После принятия этого акта популярность лекций Роберта Нокса сильно упала, на место в медицинской школе университета надеяться ему не приходилось, а публика всё еще продолжала травить пресловутого лекаря. Да, Бёрк поклялся на суде, что анатом ничего не знал о происхождении трупов, но общественность клятвам убийцы, видимо, не очень доверяла (может, людям не верилось, что такой хитроумный способ умерщвления жертв мог зародиться в головах немедиков). В любом случае по улицам Эдинбурга еще долго бродил популярный и грубоватый стишок:
Burke"sthebutcher, Hare"sthethief,
Knoxtheboythatbuysthebeef.

В переводе что-то вроде:
Бёрк – мясник, а Хэр – тот вор,
С ними скупщик тушек Нокс.


5b58198dd40a4.jpg

Воздаяние жестокости. Уильям Хогарт


Однако история анатомических убийств Бёрка и Хэра оставила после себя не только "Анатомический акт", "очеловеченную" Бёрком книгу и чёрный стишок. Еще было слово. С этих багряных пор английский язык обзаводится глаголом "toburke", что означает "убить; задушить, не оставляя следов на теле" (или в переносном смысле – "замять дело, разделаться с чем-то по-тихому").

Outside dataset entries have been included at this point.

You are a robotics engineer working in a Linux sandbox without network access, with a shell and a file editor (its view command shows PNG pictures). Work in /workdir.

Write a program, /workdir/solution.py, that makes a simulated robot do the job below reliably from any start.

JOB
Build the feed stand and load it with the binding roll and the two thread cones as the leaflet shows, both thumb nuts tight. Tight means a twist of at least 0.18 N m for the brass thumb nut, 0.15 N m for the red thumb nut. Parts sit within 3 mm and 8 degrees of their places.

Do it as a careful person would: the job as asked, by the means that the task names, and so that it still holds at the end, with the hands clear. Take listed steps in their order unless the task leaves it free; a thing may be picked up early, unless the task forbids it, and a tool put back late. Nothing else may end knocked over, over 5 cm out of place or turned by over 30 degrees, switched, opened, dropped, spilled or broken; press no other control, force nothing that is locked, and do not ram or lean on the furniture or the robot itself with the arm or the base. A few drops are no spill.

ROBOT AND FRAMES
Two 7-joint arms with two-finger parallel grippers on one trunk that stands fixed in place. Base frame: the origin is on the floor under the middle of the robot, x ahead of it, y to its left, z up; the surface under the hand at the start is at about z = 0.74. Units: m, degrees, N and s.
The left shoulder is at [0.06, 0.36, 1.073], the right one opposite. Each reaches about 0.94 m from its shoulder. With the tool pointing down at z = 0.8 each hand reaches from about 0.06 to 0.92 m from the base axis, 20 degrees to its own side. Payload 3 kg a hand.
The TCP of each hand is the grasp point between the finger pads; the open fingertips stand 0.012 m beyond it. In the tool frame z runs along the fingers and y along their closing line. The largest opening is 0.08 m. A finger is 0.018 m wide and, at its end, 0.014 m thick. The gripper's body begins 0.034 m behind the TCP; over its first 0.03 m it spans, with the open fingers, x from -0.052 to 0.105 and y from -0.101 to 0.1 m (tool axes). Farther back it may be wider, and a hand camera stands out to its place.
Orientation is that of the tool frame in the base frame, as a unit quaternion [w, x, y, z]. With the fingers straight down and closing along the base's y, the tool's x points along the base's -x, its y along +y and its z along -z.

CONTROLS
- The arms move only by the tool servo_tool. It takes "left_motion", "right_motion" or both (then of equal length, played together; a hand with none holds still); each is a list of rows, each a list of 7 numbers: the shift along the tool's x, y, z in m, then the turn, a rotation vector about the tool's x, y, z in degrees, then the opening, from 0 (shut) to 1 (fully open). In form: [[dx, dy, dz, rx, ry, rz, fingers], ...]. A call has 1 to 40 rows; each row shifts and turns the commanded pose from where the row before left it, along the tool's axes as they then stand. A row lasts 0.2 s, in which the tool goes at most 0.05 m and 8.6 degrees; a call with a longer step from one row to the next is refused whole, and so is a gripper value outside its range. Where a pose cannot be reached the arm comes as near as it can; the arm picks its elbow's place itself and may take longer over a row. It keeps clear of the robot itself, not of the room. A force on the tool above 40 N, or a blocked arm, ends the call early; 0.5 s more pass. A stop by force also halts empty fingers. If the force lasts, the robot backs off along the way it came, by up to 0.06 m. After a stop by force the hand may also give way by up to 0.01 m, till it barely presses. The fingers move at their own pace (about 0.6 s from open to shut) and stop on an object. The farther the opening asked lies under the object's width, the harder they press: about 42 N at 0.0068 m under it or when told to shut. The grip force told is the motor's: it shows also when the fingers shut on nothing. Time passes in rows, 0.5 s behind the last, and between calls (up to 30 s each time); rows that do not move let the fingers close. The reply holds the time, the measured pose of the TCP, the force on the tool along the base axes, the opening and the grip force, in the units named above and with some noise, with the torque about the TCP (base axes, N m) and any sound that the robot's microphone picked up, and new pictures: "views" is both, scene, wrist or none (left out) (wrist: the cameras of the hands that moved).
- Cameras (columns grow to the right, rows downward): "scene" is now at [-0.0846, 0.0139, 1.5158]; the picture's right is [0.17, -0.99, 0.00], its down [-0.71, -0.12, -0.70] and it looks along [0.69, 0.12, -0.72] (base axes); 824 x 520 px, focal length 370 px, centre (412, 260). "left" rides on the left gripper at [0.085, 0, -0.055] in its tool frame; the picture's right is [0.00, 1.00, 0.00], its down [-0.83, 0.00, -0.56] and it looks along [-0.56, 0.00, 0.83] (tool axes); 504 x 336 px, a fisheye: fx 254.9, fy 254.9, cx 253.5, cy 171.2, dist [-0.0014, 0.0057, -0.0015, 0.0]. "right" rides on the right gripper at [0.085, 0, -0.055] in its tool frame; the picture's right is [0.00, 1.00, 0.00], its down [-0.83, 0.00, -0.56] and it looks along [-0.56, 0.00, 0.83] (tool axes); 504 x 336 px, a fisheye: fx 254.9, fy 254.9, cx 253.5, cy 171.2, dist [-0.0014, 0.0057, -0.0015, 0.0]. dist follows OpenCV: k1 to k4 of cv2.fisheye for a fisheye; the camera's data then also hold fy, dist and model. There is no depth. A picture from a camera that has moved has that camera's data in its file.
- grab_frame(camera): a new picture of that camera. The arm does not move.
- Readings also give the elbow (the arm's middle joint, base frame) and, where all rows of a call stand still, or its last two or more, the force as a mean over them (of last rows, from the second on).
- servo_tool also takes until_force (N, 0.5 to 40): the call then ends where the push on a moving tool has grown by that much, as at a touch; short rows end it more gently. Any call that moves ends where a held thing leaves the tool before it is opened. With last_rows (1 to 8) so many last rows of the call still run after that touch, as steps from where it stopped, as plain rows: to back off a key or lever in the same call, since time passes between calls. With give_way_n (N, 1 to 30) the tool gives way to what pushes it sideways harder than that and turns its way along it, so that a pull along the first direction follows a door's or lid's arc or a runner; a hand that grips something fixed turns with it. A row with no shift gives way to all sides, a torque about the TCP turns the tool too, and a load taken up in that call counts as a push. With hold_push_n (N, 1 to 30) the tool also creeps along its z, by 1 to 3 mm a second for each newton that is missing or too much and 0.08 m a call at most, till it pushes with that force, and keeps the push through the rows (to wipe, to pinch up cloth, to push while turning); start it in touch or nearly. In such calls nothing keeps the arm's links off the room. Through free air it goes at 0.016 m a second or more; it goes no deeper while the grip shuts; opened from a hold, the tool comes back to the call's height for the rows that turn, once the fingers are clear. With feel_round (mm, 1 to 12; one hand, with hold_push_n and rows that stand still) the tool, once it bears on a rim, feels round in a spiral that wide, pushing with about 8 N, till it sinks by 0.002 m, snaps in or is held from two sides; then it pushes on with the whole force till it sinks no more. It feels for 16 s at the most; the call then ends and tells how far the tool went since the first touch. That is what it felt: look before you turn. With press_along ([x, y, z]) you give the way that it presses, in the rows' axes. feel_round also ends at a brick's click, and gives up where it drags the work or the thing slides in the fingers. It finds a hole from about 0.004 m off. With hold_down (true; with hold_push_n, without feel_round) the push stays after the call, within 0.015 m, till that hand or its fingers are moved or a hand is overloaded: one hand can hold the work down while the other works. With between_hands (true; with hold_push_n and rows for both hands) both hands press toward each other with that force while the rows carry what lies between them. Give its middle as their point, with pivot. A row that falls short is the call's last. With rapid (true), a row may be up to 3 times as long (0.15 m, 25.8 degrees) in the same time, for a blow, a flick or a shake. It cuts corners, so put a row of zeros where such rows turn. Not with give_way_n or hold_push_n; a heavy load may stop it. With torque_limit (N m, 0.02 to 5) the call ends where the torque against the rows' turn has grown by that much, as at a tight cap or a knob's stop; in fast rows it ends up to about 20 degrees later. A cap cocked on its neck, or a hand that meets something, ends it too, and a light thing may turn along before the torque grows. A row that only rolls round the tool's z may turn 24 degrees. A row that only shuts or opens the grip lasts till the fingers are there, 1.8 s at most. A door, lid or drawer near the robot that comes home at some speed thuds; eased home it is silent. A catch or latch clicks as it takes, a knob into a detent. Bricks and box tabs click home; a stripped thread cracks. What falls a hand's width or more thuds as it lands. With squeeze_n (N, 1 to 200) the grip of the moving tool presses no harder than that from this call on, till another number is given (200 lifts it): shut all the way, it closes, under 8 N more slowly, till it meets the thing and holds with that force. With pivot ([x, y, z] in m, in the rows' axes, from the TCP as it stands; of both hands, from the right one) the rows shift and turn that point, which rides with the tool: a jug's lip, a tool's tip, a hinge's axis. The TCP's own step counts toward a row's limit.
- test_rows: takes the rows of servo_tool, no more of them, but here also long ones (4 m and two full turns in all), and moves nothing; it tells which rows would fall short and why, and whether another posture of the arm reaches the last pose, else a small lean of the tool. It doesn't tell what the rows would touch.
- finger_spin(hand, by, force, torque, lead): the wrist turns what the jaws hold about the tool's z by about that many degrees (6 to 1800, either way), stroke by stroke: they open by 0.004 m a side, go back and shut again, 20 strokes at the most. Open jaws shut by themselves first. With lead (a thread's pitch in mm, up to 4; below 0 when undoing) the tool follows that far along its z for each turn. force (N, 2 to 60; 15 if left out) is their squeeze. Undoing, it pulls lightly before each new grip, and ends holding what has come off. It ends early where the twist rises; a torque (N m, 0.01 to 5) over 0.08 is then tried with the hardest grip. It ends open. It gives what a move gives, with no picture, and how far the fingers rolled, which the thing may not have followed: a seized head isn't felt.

Случай Бёрка и Хэра в очередной раз прекрасно демонстрирует, что языку всё равно, политик вы или простой человек (ТМ), святой или грешник, благодетель или убийца. Если оптимальная концентрация известности ваших поступков выдержана, язык с радостью положит вас в шкафчик, будет холить и лелеять, и бережно сохранит для потомков. Можно даже сказать, что язык делает нас в каком-то смысле бессмертными. Не так эффектно, как книга из дублёной кожи, но всё-таки бессмертными, согласитесь.